Saturday, October 24, 2020

Dance, Vibration, and Rumi


When I try to force myself to choreograph a song, it never works. If I push myself to come up with something, that particular song seems to never make it into my class because somehow it’s just not right. In every moment, an infinite number of possible movement choices exist, which encompass every possibility. But if I don’t feel good while choosing the movement patterns, the result is not satisfying. If I love the song, later, when I am in a better emotional place, the music will show me where to go and I can end up with a dance I really like.

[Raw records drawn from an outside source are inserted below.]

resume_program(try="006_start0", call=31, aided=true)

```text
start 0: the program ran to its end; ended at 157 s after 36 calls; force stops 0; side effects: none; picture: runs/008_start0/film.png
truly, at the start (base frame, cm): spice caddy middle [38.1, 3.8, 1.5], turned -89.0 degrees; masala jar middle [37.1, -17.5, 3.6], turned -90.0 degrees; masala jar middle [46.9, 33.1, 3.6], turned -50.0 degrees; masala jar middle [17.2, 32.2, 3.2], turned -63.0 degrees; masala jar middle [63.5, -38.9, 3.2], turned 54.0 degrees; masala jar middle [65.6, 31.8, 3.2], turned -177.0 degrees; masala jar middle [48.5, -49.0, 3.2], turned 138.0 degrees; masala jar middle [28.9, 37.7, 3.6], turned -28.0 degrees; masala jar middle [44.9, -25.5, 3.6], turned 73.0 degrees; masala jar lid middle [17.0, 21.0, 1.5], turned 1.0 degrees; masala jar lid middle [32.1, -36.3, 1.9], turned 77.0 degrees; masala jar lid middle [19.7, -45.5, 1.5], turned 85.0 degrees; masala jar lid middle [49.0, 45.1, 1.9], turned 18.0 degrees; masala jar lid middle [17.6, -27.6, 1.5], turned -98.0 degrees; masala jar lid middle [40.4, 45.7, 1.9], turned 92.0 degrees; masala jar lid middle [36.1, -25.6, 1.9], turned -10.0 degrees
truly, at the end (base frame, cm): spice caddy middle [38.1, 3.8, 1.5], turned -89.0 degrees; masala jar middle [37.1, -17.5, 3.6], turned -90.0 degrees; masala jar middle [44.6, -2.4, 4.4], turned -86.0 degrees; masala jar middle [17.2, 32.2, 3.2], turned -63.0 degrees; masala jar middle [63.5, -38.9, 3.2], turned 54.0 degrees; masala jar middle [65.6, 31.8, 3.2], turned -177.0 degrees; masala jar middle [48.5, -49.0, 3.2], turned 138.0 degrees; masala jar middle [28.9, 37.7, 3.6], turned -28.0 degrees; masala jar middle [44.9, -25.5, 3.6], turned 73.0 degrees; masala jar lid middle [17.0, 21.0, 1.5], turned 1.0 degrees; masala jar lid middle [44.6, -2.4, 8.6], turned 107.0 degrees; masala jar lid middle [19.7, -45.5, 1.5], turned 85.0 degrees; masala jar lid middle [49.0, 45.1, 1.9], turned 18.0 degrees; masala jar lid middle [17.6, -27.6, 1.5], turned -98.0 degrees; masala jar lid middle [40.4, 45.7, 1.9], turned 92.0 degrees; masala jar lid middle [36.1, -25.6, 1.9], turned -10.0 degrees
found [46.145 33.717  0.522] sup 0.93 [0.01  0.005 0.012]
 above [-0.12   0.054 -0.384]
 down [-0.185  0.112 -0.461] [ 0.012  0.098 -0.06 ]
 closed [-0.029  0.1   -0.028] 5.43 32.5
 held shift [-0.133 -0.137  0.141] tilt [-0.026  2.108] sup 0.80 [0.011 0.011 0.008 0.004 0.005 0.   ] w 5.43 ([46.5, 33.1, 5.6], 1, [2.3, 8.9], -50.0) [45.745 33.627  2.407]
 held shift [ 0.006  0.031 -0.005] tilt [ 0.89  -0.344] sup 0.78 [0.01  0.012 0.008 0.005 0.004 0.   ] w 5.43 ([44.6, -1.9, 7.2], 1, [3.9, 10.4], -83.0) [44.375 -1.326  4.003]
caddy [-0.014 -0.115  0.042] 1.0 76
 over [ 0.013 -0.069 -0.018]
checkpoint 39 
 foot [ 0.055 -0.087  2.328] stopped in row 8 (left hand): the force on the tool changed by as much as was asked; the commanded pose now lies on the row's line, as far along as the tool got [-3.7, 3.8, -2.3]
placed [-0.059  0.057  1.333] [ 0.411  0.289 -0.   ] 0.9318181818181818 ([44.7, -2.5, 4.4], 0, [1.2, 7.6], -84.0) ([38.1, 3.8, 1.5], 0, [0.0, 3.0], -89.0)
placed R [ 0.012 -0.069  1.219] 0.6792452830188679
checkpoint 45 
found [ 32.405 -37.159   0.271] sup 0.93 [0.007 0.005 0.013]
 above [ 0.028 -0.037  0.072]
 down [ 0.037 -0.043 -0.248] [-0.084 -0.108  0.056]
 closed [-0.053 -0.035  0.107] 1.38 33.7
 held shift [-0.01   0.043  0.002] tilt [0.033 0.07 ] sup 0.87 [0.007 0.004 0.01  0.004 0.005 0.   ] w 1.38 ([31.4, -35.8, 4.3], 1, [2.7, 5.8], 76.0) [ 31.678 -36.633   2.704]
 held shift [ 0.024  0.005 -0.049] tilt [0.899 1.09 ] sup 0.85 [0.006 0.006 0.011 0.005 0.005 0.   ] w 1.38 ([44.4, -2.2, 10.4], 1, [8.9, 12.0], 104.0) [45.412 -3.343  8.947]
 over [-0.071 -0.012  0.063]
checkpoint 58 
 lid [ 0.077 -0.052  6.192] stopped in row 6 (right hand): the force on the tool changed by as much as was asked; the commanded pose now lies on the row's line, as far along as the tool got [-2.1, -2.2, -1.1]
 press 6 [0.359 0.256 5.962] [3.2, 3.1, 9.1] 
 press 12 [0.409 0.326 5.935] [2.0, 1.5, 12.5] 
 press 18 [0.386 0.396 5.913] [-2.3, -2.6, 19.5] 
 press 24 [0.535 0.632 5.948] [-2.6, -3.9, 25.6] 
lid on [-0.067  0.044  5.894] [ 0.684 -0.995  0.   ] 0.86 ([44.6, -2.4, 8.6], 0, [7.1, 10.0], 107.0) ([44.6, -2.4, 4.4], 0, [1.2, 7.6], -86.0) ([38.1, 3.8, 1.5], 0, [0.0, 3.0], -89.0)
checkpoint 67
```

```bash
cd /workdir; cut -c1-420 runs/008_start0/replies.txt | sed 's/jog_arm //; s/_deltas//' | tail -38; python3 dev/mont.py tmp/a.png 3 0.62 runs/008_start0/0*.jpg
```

We live in a world of vibration. Like vibrations attract one another. We create our future in this moment. If our emotions are fearful, our vibration is dragged down into anxiety. We are then attracting a reality we don’t much want.

Sometimes, for me, it is impossible to feel positive, especially lately. Logic would tell us that the chaos we see all around us right now is truth – and, horribly might remain the truth whether we like it or not. What comes next is anybody’s guess. If we stay stuck in fear, more fear is what we will see barreling toward us.

The more I pretend to feel positive when I really don’t, the more anxious I become. The monster under the bed gets bigger and meaner when I try to ignore it. So when I am calm, I think about the future. I allow myself to feel the joy that comes when love has prevailed over fear, when unity has overcome division, when kindness conquers cruelty.

If I just can’t get to that point, I read my favorite Rumi quote:

When I run after what I think I want, my days are a furnace of distress and anxiety; If  I sit in my own place of patience, what I need flows to me and without any pain. From this I know that what I want also wants me, is looking for me and attracting me. There is a great secret in this for anyone who can grasp it.

So we don’t have to force ourselves to do creative work when it’s not “right.” We do not have to be in a positive mood when we don't really feel that way. We need only remind ourselves that love is who we are, and get a little help from Rumi or others of a similar vibration to give us a leg up.

Every positive vibration emanating from us affects the All. The more we love ourselves, the more we will see love all around us. If we can wait in our own place of patience, knowing that love always prevails, the dance will then take care of itself. 


 

Sunday, October 11, 2020

Re-imagine


        

I always liked the Led Zeppelin song, “Kashmir.” Years ago I found an instrumental cover of it by a band called Bond that I thought I could choreograph. The chorus of the song has a weird count – and by weird I mean that the count is 1-6. I am completely flummoxed by any music that does not have an 8-count. I liked this version, though, and thought it might be a stretch to use the Led Zeppelin version in class, so I had to re-imagine the chorus. I decided to try and fit it into an 8-count. What I got was: 1-2-3 and 4 and -- which strictly speaking is actually 6 counts. Somehow, I cannot wrap my brain around a six count. My body will not respond to that pattern. However, in the re-imagined count (that I made up), I could do it. And even though I made it up, it fit. The song is now danceable (at least for me).

I am trying a similar re-imagining with the situation in the wider world that we share. When I look around, it is difficult not to fall headlong into fear, worry, and even despair. But what if all this turmoil, acrimony, and hatred is “woundedness” coming to the surface in order to be healed? What if we decided to think of it in this way? What if we superimposed on the relentless beat of hostility a new beat – one we could understand, one we could dance to? If we reimagine the chaos we see happening all around us, we can think of it as a wound coming forward into the light. It couldn’t be healed if we didn’t see it.

And all we have to do is be the love that we are. We can carry that vibration knowing it is felt by everyone.

We can re-imagine our rhythm, our song. One we can dance to.